I’ve been saying for a while that the Catholic Church needs to focus on issues of social justice, rather than sticking its righteous-in-the-wrong-way nose into issues like gay marriage and reproductive rights. The powers-that-be would not agree with me. These are the same powers-that-be that have been wagging their fingers at nuns like the ones on the bus for not toeing the line, for not being quiet, obedient little ladies and letting the menfolk decide what’s important. They’ve been called radical feminists, which is apparently an insult these days. I guess I never got the memo that explains why being a strong woman is such a bad thing. My mother claims I’ve been a feminist from birth. I never saw any reason not to be. Neither have these women, it seems.

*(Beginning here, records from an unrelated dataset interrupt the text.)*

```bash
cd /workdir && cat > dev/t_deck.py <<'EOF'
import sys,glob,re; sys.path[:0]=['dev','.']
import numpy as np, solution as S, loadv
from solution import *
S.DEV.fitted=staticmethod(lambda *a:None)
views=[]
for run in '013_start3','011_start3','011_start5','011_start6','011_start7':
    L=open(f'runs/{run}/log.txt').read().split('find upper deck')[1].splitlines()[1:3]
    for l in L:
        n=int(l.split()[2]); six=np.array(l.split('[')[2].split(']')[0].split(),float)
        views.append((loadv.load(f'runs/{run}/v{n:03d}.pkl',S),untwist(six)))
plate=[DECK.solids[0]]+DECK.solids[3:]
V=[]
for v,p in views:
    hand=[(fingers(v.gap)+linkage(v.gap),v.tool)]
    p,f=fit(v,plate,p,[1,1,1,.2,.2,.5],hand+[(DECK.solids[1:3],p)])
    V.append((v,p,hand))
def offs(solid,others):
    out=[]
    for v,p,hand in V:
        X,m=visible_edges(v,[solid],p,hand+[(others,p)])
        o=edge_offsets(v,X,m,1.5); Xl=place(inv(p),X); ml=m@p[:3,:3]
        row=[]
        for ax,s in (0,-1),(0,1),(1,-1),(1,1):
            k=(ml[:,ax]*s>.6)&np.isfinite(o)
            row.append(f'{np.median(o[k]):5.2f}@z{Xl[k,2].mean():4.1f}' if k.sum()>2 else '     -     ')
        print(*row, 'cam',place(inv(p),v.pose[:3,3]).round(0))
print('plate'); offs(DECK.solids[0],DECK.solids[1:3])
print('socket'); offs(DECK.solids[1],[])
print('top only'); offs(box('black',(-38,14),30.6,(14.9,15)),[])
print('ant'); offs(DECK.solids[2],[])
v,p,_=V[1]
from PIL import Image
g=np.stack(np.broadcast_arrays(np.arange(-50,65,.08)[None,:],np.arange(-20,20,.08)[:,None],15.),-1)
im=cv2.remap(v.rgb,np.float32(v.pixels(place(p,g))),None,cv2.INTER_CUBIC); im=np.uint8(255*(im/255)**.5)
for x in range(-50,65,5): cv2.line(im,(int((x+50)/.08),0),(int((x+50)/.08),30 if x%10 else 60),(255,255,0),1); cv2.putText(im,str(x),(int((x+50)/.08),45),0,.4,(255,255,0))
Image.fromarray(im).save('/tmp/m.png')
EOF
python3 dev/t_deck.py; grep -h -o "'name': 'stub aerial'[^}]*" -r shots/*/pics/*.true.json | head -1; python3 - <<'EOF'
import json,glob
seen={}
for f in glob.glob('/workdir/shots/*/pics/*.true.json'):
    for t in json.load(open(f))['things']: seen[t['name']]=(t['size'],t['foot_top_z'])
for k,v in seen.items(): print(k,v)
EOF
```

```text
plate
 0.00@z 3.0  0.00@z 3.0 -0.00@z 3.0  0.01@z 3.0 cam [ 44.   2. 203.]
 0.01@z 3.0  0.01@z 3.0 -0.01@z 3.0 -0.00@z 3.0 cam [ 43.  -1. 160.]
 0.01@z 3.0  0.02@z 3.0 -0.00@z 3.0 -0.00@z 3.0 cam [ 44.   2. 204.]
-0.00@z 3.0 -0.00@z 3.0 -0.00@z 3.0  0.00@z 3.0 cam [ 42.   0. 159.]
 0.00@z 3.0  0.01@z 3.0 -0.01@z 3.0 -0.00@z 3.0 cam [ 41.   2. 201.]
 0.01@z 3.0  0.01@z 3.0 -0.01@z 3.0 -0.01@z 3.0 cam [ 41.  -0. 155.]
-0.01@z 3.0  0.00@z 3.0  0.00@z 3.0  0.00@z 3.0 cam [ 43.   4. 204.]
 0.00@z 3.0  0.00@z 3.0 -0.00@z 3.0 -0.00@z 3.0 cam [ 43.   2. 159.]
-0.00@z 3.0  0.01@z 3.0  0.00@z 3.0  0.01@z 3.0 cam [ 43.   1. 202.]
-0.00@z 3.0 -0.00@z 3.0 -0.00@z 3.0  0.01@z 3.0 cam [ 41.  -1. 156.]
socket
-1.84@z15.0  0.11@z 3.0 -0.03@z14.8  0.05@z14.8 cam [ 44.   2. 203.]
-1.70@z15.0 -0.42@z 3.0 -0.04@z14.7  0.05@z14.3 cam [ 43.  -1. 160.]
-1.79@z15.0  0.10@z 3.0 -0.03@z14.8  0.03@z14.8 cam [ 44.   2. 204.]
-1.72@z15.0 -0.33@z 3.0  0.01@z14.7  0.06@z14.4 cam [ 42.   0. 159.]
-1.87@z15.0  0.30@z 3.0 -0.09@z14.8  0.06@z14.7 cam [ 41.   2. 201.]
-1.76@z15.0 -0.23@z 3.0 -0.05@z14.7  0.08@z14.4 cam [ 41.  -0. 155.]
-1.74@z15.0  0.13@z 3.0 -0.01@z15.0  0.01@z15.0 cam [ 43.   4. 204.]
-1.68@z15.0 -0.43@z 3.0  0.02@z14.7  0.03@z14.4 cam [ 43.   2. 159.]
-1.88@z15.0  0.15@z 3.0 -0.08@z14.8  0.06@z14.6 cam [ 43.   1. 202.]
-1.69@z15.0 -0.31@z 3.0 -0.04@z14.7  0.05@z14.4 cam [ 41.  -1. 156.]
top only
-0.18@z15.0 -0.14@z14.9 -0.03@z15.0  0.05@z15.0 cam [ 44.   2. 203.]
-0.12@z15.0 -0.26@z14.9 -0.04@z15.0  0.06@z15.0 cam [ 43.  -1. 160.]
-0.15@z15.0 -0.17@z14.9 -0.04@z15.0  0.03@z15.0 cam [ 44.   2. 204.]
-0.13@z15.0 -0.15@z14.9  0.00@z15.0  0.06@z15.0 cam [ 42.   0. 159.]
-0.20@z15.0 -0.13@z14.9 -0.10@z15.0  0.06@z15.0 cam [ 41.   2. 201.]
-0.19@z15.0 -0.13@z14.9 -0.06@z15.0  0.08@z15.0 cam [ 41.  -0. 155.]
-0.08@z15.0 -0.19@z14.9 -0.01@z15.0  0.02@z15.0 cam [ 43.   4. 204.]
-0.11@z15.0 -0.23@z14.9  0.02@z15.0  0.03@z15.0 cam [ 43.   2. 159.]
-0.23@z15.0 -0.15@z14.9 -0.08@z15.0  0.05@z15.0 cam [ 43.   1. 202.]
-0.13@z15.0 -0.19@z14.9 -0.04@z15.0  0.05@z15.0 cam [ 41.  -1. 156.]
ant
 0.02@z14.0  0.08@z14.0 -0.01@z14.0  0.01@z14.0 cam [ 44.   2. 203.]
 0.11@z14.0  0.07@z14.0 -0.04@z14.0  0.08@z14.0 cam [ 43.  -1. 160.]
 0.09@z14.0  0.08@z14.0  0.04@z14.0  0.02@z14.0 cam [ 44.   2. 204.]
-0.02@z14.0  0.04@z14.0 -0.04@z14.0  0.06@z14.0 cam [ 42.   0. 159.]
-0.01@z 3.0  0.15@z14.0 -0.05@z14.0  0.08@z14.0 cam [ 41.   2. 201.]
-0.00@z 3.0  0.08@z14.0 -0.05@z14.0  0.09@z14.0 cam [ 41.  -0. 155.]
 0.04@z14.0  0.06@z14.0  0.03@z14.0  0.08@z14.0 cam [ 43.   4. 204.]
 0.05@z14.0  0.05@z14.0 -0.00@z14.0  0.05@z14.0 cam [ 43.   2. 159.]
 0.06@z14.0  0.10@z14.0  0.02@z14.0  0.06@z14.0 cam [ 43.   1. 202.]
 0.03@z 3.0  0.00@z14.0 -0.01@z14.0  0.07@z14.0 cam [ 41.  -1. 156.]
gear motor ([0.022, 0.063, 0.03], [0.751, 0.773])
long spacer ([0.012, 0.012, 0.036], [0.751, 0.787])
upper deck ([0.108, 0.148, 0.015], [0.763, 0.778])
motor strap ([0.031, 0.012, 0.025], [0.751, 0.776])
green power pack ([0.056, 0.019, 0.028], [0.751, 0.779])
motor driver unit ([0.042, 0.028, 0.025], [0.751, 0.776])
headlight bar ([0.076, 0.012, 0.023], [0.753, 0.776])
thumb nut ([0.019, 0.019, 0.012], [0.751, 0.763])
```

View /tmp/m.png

I stand with the Sisters. This statement is more than a political catchphrase, more than a motto on a button or bumper sticker. I mean it. This past weekend, I became a Providence Associate, a layperson who has chosen to further the charism and mission of the Sisters of Providence. Call us the civilian auxiliary, if you wish. (My husband does.) I am not on the front lines, but I support those who are. I do my bit, with my blog and my radio show. I cheer them on. I align and ally myself with them. Because what they believe is what I believe.

Change is coming. I know it; I believe it. It is my most fervent hope. It is what keeps me part of a Church I sometimes find myself in dissent with. So “Rolling Stone” or no “Rolling Stone,” press or no press, I have made my choice. I stand with the Sisters. How about you?